OPTIMISING YOUR WINTER RUNNING PREPARATION WITH SOME CROSS-COUNTRY RUNNING

Remember: secondary school and the joys of cross-country!It's not always a stroll in the park… However, many more seasoned runners will do some cross-country running from November to March, after a break following a long and intense summer season. What is the purpose of cross-country running in preparing for trail, road or track running events? What are the specific requirements of this discipline and how should you prepare?

5 GOOD REASONS FOR TAKING UP CROSS-COUNTRY RUNNING

You're hesitating between doing a series of cross-country runs this winter or taking a big break until the next 10-km run or half marathon? Here are our best reasons for choosing the first option:

1.     cross-country running breaks up the routine of running on tarmac;

2.     it develops the power of the aerobic system which corresponds to efforts of endurance over an extended period.It is dependent on the body's maximum consumption of oxygen;

3.     it helps to exercise the stride and foot movements: knowing how to change stride – shorter when going uphill, longer on the flat and extended when going downhill;

4.     it develops mental strength by forcing you to be aggressive to finish your runs, while forgetting the pain;

5.     it helps to push back the lactate threshold, thereby delaying the time it takes to feel the fatigue.

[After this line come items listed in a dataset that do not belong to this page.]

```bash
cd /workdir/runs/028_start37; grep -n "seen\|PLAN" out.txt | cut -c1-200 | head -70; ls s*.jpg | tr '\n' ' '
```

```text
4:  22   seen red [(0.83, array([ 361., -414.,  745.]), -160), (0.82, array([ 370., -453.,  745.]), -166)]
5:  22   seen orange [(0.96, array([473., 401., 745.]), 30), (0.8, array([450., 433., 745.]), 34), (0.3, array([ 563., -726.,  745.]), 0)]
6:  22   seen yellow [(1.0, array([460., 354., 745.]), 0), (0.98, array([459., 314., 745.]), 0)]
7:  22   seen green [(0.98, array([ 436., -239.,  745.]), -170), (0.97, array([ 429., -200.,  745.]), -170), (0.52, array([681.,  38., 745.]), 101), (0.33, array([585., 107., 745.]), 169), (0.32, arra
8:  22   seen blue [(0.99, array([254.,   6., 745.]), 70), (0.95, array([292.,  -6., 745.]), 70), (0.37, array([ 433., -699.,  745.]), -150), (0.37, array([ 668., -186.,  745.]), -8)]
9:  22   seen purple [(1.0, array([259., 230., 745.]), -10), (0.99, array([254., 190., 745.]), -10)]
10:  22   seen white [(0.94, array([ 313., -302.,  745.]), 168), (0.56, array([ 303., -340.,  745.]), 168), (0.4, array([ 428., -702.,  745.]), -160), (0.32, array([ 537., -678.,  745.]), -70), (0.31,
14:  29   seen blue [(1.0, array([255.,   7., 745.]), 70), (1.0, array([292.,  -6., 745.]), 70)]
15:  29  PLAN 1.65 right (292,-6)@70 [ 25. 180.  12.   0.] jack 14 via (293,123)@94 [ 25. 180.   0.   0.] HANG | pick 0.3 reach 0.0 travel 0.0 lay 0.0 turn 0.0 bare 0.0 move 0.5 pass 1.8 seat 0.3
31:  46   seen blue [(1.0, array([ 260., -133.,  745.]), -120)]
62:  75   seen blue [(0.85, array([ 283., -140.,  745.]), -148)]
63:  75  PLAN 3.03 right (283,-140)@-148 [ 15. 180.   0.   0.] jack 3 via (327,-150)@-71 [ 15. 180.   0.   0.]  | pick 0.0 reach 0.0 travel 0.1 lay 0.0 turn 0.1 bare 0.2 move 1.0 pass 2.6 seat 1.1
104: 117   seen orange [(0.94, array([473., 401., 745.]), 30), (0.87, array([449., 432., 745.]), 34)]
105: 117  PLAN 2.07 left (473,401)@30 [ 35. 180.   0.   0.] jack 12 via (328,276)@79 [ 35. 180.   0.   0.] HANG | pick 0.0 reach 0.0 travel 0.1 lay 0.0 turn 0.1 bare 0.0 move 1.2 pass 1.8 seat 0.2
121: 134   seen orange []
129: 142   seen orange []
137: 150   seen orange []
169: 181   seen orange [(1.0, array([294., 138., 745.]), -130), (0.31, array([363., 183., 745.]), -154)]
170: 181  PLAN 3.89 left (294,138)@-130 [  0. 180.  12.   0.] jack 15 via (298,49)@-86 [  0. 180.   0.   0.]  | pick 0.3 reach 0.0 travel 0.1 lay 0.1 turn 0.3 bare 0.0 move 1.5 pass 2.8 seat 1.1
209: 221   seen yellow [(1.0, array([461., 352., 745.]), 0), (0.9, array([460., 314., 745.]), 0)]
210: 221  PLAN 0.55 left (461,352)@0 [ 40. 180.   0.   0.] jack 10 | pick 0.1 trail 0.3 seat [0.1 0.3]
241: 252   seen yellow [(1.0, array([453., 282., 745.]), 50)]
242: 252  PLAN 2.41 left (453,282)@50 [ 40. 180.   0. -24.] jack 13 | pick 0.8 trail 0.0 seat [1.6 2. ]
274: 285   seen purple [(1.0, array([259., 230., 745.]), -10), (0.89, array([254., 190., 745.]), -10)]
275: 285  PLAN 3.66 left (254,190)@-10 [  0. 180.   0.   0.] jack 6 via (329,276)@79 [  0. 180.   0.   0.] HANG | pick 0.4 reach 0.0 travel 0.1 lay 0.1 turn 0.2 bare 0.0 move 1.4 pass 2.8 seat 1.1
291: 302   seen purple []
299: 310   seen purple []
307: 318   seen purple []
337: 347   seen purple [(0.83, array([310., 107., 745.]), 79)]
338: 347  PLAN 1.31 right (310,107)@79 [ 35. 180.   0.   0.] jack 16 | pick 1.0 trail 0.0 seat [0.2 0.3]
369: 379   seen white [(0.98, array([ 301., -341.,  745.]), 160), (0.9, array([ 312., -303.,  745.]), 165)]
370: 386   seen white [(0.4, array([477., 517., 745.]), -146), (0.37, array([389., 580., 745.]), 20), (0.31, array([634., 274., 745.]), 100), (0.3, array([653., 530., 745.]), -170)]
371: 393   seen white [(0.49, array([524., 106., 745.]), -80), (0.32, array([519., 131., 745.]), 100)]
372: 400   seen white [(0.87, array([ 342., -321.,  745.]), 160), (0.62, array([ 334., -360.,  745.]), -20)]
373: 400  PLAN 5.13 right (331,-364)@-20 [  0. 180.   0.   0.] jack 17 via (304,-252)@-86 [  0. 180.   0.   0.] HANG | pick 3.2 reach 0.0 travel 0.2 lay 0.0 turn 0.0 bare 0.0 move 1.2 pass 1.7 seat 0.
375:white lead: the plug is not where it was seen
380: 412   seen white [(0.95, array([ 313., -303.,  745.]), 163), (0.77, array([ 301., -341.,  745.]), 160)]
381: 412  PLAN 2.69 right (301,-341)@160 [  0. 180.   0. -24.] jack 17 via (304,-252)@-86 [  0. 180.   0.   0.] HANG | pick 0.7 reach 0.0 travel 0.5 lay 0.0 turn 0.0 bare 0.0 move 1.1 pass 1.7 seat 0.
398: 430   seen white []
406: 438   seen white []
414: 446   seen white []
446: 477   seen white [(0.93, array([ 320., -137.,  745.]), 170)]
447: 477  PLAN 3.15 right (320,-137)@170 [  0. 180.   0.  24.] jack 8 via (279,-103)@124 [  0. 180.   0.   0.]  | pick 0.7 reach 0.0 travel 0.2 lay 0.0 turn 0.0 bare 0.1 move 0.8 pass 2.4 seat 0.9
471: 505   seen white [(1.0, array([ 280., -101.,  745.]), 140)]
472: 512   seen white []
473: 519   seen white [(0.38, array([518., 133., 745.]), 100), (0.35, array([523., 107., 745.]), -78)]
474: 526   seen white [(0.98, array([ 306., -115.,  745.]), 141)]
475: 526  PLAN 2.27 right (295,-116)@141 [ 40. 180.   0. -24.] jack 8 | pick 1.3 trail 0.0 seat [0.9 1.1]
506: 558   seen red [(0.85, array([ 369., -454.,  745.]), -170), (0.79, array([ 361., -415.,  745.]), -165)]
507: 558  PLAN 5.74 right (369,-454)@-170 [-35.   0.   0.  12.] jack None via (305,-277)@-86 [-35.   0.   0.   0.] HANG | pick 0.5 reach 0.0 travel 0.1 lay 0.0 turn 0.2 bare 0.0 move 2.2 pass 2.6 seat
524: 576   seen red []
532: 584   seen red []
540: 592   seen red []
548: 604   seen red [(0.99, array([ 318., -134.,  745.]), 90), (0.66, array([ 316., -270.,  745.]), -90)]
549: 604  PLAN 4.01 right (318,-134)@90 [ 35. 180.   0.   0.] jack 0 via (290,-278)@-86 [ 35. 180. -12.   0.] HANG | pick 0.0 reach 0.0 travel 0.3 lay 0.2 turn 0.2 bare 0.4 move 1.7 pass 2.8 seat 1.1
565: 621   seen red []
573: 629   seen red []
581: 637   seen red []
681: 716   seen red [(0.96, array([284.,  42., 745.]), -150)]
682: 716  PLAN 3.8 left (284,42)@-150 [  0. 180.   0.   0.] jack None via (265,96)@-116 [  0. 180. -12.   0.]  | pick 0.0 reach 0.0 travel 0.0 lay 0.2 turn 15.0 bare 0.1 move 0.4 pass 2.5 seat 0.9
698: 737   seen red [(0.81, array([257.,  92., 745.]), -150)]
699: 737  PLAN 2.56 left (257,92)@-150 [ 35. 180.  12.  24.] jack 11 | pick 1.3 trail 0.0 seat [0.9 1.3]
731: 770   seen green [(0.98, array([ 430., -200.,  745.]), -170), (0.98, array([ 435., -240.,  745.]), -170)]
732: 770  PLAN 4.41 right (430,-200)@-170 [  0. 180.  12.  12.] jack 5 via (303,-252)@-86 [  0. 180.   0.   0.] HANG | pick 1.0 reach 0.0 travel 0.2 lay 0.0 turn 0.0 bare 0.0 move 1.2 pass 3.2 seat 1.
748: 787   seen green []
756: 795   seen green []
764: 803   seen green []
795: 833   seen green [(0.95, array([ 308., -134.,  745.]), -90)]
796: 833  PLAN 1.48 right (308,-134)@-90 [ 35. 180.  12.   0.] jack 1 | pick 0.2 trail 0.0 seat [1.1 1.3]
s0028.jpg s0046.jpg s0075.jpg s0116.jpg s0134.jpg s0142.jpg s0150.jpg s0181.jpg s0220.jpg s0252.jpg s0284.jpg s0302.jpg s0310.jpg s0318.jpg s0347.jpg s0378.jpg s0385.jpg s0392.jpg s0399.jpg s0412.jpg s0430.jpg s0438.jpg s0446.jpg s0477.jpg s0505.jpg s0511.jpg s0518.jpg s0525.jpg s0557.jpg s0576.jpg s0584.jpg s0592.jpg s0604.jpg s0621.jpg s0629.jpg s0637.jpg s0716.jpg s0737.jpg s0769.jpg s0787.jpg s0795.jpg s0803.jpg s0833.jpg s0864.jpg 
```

These are the qualities that will help you perform even better on roads as well as on trails!

 

HOW DO YOU PREPARE FOR THE SPECIFIC REQUIREMENTS OF CROSS-COUNTRY RUNNING?

Cross-country running preparation can be broken down into the following 4 phases:

-       very basic development phase and a phase of muscle development:4 to 6 weeks of working on your aerobic capacity and power and strengthening the muscles with general physical preparation (GPP) exercises and specific physical preparation (SPP) exercises.Contrary to the GPP, which is more general, the latter involves physical training that is specific to the sport you practise and designed to improve your performance.

-       the pre-competition phase: 6 to 8 weeks of the same type of exercise as the previous phase and participation in your first cross-country events of the season

-       the competition phase: 4 to 6 weeks exercising at the specific cross-country pace, maintaining the VO2max, strengthening the muscles through hill workouts and running on specific cross-country terrain

-       the regeneration phase: 2 to 3 weeks with 1 to 2 weeks of rest + 1 week of slow jogging outings.

The specific sessions generally reproduce the level of stress experienced during cross-country events: fast start, regular support pace, final acceleration. The changes in pace can be infinite (from 90 to 105% of the VO2max) while also having an overall running mileage that does not exceed the length of the race (from 4 km for short cross-country runs to 12 km for long cross-country runs).

 

Here are our final recommendations for preparing your cross-country runs:

-       Preferably choose a training plan based on 3 weekly sessions;

-       Stick to the set paces, according to your physical ability;

-       If, during your session, you feel that you are pushing yourself too much, don't hesitate to decrease your speed by 5%, e.g., from 95 to 90%;

-       Drop the interval training if you have not recovered enough from your previous session

-       Do some stretching exercises at least once a week to avoid injuries

And above all, make sure you enjoy yourself, even when it gets difficult!

 

In some ways, cross-country running provides a lesson in running where all the different disciplines come together (track running, road running, trail running, triathlon, etc). This coming together is therefore very enriching where a relatively high level of performance is required. So, there is no need for any hesitation, just go for it!